— Пошел бы ты, Зуднев, к монаху, — выбранился Антон. Сдерживая движение, он отпихнул ладонью интимно придвинувшегося к нему старшину роты.
Ошеломленный, Лев Зуднев завращал головой, озирая соседей Антона по строю.
— Все слышали?! — вопросил он наконец. Оказалось, никто ничего не слышал.
— Как так не слышали?!!
— Вам показалось, товарищ главный, — миролюбиво молвил Механикус — Это бывает. Называется: галлюцинация слуха.
— Я тебе покажу галлюцинацию слуха… — процедил Лев Зуднев меж зубов и поспешно отошел.
После второй лекции, успешно похитив с вешалки бескозырку, Антон съехал по водосточной трубе вчерашним способом и понесся своей дорогой.
— Она назвала его Денисом, — запинаясь в недоумении, будто сообщал об извержении вулкана на Дворцовой площади, сказал Герасим Михайлович.
— В честь кого? — Антон тоже удивился необычайному имени.
— Трудно предположить, что в честь того гусара, который в свободное от боев и попоек время сочинял не очень плохие стихи, — поднимая густые брови, сказал музыкант. — Надо искать другое толкование.
— Некогда мне искать толкование, — сказал Антон. — Как она?
Герасим Михайлович стал говорить неохотно, очерчивая тростью квадраты по щелям между кафелями на полу:
— Мало радостного. Роды были трудные, она родила гиганта, а ведь у девочки, простите, узкий таз. Вам надо это знать. Она тяжело носила, мне пришлось вывезти ее в деревню…
Болезненная спазма крутила и коверкала Антона.
Он послал записку: «Я всегда, весь навеки твой и Денискин».
Записку принесли ему обратно.
На этот раз он возвратился в училище по водосточной трубе. Чудо не кончалось, никто не заметил его среди хлопотливого дня. Только Костя Будилов поинтересовался:
— Где пропадал три лекции?
Не хотелось выдумывать, и он сказал:
— Костя, ты ведь не любишь, когда тебе врут.
— Естественно.
— Ну и не спрашивай.
— У меня обязанность, — не согласился Костя.
— Ну спрашивай, и я совру, — сказал Антон, сдерживая раздражение. — У тебя что-нибудь есть, кроме обязанности?
Есть, старик, — мирно улыбнулся Костя. — Проваливай, и больше так не делай.
Часто человек, облеченный полномочиями, проявляет излишнюю суровость, жесткость и требовательность. Так уж получается, потому что власть требует своего осуществления в действиях, и если такие действия долгое время почему-либо не вызываются обстоятельствами, власть как бы увядает и утрачивает сознание своей необходимости, и тогда, забеспокоившись, власть предпринимает жесткую акцию просто так, проверяя и оправдывая себя.
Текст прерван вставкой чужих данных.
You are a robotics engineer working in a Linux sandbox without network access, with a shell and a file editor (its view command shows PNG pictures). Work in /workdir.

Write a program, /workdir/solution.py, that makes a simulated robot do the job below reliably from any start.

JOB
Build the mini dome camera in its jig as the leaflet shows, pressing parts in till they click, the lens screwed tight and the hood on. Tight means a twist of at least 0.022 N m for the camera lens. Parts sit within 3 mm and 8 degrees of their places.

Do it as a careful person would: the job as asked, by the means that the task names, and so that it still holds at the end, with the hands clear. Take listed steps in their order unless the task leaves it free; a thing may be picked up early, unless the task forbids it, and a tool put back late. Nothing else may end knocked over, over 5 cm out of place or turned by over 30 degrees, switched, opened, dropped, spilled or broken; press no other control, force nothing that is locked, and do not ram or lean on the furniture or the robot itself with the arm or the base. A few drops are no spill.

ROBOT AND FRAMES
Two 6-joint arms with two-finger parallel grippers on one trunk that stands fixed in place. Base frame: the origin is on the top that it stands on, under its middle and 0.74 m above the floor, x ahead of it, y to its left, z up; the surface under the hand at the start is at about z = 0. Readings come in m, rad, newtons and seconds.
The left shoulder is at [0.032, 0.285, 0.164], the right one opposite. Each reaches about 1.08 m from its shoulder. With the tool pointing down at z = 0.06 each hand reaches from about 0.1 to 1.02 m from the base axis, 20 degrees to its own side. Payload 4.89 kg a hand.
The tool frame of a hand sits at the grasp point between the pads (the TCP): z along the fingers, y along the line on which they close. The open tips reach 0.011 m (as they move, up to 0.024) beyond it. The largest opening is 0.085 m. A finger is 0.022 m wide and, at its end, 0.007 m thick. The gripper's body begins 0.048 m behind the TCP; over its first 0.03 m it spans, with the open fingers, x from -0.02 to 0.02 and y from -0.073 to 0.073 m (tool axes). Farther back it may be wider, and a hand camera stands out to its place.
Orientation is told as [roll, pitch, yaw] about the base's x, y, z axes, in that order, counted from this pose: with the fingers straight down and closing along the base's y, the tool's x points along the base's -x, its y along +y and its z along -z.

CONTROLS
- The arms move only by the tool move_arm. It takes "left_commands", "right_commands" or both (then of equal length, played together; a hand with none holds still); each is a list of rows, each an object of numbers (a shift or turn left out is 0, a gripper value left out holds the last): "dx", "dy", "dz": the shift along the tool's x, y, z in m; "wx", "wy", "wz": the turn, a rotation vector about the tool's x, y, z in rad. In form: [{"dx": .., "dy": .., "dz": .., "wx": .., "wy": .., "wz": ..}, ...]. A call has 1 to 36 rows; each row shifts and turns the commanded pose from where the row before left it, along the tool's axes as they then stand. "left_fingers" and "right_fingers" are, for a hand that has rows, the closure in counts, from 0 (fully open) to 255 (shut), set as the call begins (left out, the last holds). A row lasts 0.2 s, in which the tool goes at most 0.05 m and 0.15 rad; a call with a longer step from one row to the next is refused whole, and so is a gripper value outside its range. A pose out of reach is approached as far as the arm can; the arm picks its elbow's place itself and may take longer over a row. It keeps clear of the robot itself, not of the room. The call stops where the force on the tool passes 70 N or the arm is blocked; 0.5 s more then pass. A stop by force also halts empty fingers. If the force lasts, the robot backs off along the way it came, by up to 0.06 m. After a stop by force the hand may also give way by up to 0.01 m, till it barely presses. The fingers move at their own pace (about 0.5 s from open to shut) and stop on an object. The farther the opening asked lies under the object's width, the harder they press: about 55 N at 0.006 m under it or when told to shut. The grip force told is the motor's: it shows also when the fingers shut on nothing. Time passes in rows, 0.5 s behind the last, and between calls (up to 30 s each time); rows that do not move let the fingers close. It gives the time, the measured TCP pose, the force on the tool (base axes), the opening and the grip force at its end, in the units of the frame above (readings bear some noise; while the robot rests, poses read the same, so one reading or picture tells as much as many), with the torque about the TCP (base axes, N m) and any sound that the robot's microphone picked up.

Но бывает и так, что человек, облеченный полномочиями, понапрасну проявляет снисходительность к нарушению порядка, кажущемуся на первый, неглубокий взгляд безопасным. Надо было тогда Косте настоять, вытянуть из Антона отяготившую его тайну. Косте Будилову, и только Косте, а не Льву Зудневу, не Герману и даже не Гришке, мог бы Антон рассказать о полуреальном своем состоянии, о безумном переплетении событий, составивших его счастье и его беду. Но Костя мягкотело отстранился, и ничего теперь не исправишь в биографии Антона Охотина.
Как ни желательно нам направить наше повествование по иной, более прямолинейной и натоптанной стезе, мы расскажем тебе правду, добрый читатель, ибо согласны с поэтом, который сказал, что только правда — как бы она ни была тяжела — легка.
Добрые ангелы, хранящие нас от бед в сомнительные часы жизнедеятельности нашей, не могут работать без отдыха. Следует отпускать им время для той надобности, чтобы они покурили и подремали, а может быть, схлебнули рюмку-другую нектару или амброзии — бог знает, что там на небесах подают для растормаживания второй сигнальной системы.
Проще говоря, не надо терять чувство меры.
Легко можно представить себе, как ангел, бережно пасший Антона около полутора суток, прилег соснуть на ближнее облако, и в этот миг помощнику дежурного офицера начальнику музыкантской команды старшему лейтенанту Трибратову пришло намерение проверить внутренние посты, а часы пробили полночь. Столь же легко предположить, что на пути своем из роты в роту старший лейтенант Трибратов в какой-то момент подумал о дочери своего учителя по классу виолончели, подло обольщенной и бессовестно брошенной неким курсантом Антоном Охотиным, каковой неприятен еще и тем, что терзает изощренный слух старшего лейтенанта своими богохульными упражнениями на благородном инструменте фортепьяно.